Pondering on audio-noise and audio-filter modules. What if we extend basic no-stream modules to work with float arrays and not force AudioBuffer type, while we have a chance #34?

+ that makes audio-* components first-class citizens, allowing for low-level processing and graceful readme examples + that lowers entry barrier for non-audio folks + that enables direct nodejs application of modules, out of @audiojs infrastructure

const noise = require('audio-noise/pink')()

let data = noise(new Float32Array(1024))

//vs

let buf = noise(new AudioBuffer({length: 1024}))
jamen commented 7 years ago

Agreed!
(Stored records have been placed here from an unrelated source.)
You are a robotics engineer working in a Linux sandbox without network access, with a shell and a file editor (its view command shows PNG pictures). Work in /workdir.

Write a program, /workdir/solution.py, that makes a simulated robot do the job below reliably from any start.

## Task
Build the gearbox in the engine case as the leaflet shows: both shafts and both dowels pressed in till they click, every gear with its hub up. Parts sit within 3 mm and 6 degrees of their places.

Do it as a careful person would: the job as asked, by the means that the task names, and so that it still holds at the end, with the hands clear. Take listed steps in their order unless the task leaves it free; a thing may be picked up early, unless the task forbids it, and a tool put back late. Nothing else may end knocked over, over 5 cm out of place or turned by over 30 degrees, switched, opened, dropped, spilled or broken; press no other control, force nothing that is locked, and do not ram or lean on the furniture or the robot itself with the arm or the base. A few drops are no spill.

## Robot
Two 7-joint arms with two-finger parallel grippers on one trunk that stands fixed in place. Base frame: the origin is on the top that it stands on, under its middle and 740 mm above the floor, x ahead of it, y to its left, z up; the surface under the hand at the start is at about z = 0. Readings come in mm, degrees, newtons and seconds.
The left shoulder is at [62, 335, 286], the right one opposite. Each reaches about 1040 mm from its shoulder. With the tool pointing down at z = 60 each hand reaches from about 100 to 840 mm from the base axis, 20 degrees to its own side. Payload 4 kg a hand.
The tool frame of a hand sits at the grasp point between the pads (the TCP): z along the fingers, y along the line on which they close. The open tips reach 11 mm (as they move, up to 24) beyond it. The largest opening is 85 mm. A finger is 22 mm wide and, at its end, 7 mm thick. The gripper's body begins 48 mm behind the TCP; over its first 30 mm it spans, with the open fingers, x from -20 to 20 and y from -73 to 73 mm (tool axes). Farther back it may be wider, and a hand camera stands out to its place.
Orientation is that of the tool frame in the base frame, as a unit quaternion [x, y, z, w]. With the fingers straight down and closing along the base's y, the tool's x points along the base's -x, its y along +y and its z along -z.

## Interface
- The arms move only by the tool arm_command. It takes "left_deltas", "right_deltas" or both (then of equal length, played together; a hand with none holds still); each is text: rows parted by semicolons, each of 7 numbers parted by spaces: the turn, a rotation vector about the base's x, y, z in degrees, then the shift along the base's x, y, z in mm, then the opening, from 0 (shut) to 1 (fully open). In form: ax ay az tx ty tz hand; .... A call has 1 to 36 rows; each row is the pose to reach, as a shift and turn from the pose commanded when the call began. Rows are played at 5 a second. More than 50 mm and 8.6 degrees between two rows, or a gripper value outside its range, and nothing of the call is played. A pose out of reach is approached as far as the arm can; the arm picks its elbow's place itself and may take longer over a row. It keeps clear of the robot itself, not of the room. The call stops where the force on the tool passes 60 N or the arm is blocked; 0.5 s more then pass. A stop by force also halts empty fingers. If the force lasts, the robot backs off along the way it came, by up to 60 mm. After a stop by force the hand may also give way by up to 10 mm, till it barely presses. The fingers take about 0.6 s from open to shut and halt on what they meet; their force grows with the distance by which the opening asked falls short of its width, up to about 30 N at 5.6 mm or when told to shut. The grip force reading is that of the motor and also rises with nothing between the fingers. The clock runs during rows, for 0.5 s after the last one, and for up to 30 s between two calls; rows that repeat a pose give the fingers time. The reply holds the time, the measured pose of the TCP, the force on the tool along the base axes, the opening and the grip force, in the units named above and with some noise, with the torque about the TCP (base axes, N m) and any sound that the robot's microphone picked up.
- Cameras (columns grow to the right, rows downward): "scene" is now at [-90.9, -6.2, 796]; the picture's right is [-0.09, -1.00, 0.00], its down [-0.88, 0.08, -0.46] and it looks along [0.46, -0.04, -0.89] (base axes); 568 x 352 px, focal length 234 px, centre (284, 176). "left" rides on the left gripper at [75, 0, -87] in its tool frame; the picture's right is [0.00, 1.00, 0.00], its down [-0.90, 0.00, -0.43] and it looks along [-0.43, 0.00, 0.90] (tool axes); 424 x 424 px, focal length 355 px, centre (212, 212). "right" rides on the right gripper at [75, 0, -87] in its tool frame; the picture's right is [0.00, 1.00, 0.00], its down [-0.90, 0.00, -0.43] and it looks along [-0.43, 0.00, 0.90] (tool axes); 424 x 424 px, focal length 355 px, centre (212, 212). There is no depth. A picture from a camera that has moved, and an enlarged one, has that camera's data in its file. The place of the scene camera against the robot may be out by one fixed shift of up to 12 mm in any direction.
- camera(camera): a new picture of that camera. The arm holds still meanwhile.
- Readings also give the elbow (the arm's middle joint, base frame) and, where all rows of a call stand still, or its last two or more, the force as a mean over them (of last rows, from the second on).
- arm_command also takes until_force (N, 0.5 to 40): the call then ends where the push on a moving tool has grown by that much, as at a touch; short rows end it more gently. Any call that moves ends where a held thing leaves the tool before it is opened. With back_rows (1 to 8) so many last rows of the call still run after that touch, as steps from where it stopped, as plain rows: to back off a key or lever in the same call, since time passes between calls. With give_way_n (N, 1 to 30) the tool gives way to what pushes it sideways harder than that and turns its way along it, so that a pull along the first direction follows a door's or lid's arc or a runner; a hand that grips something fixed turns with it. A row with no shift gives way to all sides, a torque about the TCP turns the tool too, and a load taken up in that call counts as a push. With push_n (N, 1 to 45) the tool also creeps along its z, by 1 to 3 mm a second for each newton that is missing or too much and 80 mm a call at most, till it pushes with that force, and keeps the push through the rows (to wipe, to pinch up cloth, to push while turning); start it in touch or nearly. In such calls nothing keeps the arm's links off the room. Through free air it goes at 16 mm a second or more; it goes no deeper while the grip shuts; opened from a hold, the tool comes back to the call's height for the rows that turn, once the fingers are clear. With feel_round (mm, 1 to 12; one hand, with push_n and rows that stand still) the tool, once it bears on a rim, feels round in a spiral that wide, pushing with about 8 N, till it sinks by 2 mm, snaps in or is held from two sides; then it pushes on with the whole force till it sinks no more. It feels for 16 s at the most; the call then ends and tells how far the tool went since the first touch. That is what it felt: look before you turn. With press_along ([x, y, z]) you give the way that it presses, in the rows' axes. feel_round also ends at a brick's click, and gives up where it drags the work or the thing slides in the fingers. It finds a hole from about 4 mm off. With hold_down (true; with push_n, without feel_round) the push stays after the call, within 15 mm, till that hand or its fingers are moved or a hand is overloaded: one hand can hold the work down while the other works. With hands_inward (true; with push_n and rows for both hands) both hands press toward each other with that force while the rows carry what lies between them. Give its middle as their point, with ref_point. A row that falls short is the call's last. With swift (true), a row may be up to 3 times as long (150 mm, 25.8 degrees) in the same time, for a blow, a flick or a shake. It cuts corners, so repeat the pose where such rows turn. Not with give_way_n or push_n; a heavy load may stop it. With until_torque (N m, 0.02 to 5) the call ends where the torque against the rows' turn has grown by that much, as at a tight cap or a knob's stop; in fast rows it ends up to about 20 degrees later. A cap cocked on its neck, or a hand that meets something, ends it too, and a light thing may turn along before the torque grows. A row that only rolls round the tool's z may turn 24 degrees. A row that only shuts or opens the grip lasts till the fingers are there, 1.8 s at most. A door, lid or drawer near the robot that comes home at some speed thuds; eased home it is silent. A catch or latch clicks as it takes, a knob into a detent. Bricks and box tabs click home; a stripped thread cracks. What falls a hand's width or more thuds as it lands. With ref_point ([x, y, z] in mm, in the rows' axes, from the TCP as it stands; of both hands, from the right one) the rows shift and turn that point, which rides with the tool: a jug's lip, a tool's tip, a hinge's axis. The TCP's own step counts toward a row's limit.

We should do that where possible. It would also make it so subsequent stream packages can accept arrays, which would also be nice.

dy commented 7 years ago

Just thinking, take audio-filter for example. Ideal minimal low-level implementation would take care only of 1d arrays, like Array or FloatArray. How it is best to extend it to cover @audiojs demands − processing AudioBuffers? We also can think of some folks who may want to process ndsamples, ndarrays, nested arrays, buffers etc. So how should we organize code to meet all the requirements?

  1. Filters collection package like @audiojs/filter or dsp-filter for 1d arrays, and audio-filter wrapper for audio-buffers. :-1: doesn't bring plain arrays to @audiojs ecosystem and only AudioBuffer solution.
  2. Detecting data type inside of filter filter(array); filter(audioBuffer). :-1: slow and lots of code dup across filters.
  3. Providing data type in options alike streams createFilter({dataType: AudioBuffer}). :-1: a lot of dup code, non-low-level solution.
  4. getData optional param for custom data type, returning [ch1, ch2, ...] data, and also vectors for other params, eg.

    
    let filter = createFilter({
    //same value for all channels
    lambda: value,
    
    //own value for every channel
    y: [0, 0.1, 0.05],
    
    //optionally obtain multichannel data from any source, like audio-buffer, ndarray etc
    getData: src => [src.getChannelData(0), src.getChannelData(1), src.getChannelData(3)]
    })
    let buf = filter(AudioBuffer({channels: 2, length: 1000})

//default filter is 1d let filter2 = createFilter({lambda: λ}) let arr = filter2(Array(1024))


Upside − general nd-data processing, downside − no default _AudioBuffer_ processing and tax for obtaining data.

UPD. actually we can use 1st method, that seems the most obvious step - separating concerns to dsp filters and more robust audio filters.